= Zavaliv Monastery =

The St. Nicholas Monastery (Завалівський монастир Святого Миколая) is a lost Basilian monastery of the Ukrainian Greek Catholic Church. It was located in on Kamiana Hora village of Zavaliv, in the Pidhaitsi Hromada, Ternopil Raion, Ternopil Oblast.

==History==
The existence of the monastery is dated to the beginning of the 17th century, although the exact date of its founding remains unknown. The first accounts regarding the establishment of the monastic community are shrouded in military legends, which were first recorded by Joannicius Galiatovsky, and later, in 1755, by the lord of Zavaliv, Józef Aleksander Jabłonowski. The legendary tradition links the monastery's foundation to military events from the time of the Tatar raids.

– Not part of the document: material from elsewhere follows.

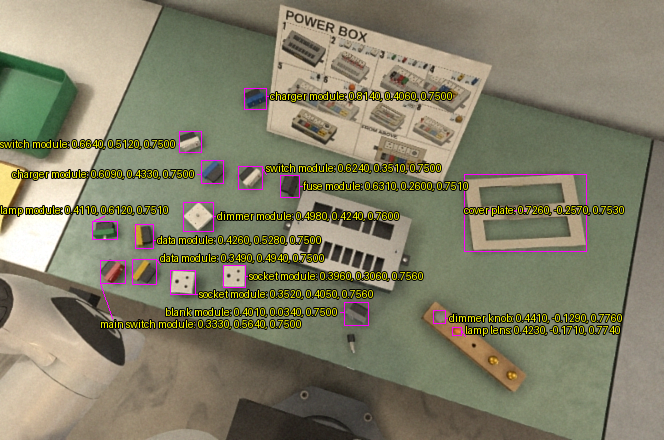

According to the accounts, the Ruthenian Voivode Roman (or Prince Roman Ostrogski, the brother of King Daniel of Galicia, according to Jabłonowski's version) was surrounded by the troops of Khan Buniak. Saint Nicholas appeared to him in a dream, commanding him to go into battle and build a church in honor of the Most Holy Theotokos (Mother of God) at the place of the future victory, and a church in honor of Saint Nicholas himself between the three ramparts where he was resting. Having won the victory over the Tatars, Roman followed these instructions, founding the St. Nicholas Monastery in Zavaliv. The community was destroyed during the Turkish-Tatar raids in the mid-17th century, specifically in 1675 by the troops of Kara Mustafa.

== Revival and Economy ==
The revival of the monastery began at the end of the 17th century, and from 1700, the Hegumen Sylwester Tarasewicz became its chief builder, reconstructing the wooden three-domed church and new cells. He received privileges for land and a mill from the landowner Aleksander Jan Jabłonowski in 1714 and 1721, which ensured the community's economic independence.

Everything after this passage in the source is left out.